Coke Made Straight From Your Kitchen


Ryan Gill

Bottled soda sales are down, and they have been for a decade now.  Coca-Cola, Co. is answering by entering a new market.  Countertop soda makers have been around for a while now but the market is still in its growth phase.  Today Coke agreed to the purchase of 10% share in the company Green Mountain Roasters, Inc., makers of the Keurig, for $1.25 billion.  Coke plans to partner with them in the release of a countertop Coca-Cola maker.

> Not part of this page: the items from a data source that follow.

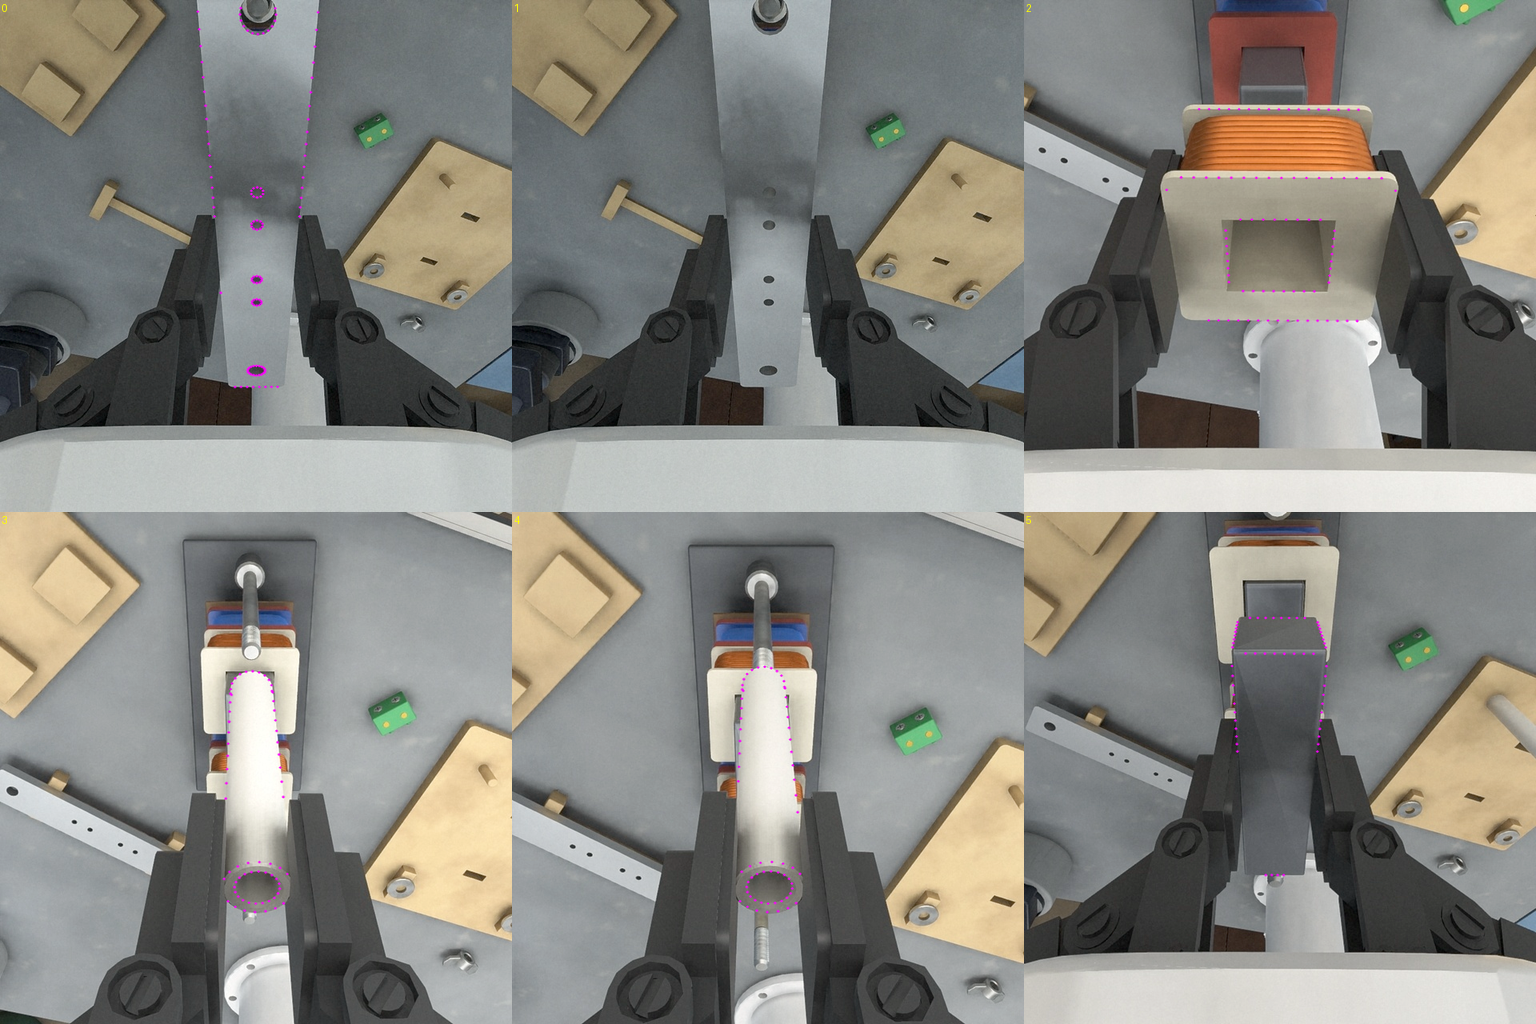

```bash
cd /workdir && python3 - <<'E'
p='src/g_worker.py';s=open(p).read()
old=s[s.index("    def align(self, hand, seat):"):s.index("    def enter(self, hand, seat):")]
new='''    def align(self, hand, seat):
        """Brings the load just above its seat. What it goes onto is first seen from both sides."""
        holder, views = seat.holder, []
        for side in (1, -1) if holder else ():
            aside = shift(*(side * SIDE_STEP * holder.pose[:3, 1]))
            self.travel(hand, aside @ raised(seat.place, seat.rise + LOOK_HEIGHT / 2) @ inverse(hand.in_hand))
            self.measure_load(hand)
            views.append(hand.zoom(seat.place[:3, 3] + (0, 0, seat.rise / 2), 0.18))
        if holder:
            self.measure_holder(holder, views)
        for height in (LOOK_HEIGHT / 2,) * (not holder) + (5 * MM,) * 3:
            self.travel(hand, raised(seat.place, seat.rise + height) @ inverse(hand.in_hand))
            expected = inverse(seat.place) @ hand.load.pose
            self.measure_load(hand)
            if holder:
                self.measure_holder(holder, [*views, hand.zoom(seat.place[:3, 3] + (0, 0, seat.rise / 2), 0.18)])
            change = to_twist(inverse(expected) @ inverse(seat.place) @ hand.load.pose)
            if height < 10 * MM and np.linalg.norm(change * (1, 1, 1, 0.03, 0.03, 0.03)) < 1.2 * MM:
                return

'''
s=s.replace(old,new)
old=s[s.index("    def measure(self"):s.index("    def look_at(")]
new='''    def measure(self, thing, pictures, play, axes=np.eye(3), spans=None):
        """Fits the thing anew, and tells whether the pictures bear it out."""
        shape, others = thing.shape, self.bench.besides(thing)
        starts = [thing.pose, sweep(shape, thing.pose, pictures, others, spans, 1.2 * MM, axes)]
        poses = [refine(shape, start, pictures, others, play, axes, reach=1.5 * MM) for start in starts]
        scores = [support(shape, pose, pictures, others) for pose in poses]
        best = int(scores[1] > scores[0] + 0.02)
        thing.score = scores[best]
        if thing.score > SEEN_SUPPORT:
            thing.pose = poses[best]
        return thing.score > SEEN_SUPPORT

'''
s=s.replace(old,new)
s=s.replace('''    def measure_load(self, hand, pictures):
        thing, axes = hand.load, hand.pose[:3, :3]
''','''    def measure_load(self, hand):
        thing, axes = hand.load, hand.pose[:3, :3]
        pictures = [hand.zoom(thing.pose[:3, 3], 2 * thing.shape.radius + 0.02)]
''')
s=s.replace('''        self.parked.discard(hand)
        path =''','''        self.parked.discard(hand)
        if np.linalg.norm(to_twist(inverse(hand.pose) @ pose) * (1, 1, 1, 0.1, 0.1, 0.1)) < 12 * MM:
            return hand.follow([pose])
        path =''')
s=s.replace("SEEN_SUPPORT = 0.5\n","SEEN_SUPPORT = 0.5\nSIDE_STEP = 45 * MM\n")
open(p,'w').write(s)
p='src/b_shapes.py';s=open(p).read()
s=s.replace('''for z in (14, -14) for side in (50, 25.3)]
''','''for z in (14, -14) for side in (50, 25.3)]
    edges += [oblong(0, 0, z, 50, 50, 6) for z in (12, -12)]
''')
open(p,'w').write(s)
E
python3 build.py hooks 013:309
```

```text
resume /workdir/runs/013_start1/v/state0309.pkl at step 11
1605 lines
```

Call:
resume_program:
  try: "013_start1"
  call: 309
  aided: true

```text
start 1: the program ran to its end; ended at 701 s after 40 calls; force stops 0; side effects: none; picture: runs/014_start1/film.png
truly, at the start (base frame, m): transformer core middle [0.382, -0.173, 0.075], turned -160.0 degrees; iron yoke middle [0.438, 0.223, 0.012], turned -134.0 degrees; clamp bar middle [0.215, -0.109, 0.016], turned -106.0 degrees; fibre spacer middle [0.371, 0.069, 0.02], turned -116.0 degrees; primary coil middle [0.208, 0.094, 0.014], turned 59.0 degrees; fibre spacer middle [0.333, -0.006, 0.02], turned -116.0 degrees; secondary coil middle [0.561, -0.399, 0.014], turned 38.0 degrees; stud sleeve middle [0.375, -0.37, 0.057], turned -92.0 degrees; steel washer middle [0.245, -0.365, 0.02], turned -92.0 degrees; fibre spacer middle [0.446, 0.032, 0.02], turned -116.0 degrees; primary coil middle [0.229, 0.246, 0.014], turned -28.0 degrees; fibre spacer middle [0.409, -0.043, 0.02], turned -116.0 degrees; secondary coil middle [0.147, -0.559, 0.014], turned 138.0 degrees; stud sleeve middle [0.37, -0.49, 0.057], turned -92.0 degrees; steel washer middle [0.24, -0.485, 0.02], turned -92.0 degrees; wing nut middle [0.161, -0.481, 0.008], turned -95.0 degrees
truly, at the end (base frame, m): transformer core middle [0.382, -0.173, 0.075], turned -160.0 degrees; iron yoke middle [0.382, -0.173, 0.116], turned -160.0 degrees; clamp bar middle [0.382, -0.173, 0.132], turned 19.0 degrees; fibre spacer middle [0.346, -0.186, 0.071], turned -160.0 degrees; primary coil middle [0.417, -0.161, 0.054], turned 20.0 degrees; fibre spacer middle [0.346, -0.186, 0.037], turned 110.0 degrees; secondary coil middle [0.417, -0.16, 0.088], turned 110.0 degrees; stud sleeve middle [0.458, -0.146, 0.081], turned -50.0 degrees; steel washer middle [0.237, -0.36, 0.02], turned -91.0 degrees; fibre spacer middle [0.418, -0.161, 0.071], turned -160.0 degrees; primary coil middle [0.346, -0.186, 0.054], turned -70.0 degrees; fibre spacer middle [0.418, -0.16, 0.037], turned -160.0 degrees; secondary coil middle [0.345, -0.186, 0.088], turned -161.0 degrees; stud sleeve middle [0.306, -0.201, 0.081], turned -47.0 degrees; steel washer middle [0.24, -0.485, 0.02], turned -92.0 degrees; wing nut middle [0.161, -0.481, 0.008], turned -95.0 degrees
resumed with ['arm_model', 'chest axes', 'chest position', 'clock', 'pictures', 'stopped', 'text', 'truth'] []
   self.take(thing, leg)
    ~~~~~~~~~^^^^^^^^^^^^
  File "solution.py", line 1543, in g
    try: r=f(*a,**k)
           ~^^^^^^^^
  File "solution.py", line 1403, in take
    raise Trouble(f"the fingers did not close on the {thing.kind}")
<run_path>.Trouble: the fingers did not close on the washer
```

Though the current market for homemade soda machines is still small, SodaStream International, Ltd. currently controls the market.  The news of this acquisition was marked with concern to investors in SodaStream’s stock as it fell seven percent in after hours trading.  For Coke, the market is ripe for the picking.  SodaStream’s control of the market is far from stable and Coke will be the first soft drink giant to enter.  It is likely that the combined positive brand reputations of Coke and Keurig will overtake SodaStream.  As the countertop soda machine market leaves the growth stage of its life cycle and enters maturity we will likely see other competitors enter to challenge Coke for market share.  Currently, this added convenience of in-home produced soft drinks will likely give Coke a competitive advantage against soda competitors such as PepsiCo.

Some think the introduction of this new line of soda products may cannibalize Coke’s original product, and take business away from the bottled coke industry.  However, Coke CEO Muhtar Kent answered by emphasizing that the two industries are complementary, one providing convenience and the other being the standard (Esterl).  Coke plans to restructure its franchise to accommodate their new in-home market while still working in the two other standard markets: bottlers and restaurant soda sales.  Since information surrounding this product has yet to be released, one question that will need to be answered is: how low can Coke price this new line of products?  Convenience comes with a price but at a certain point consumers may be content to stick with what they already know and love.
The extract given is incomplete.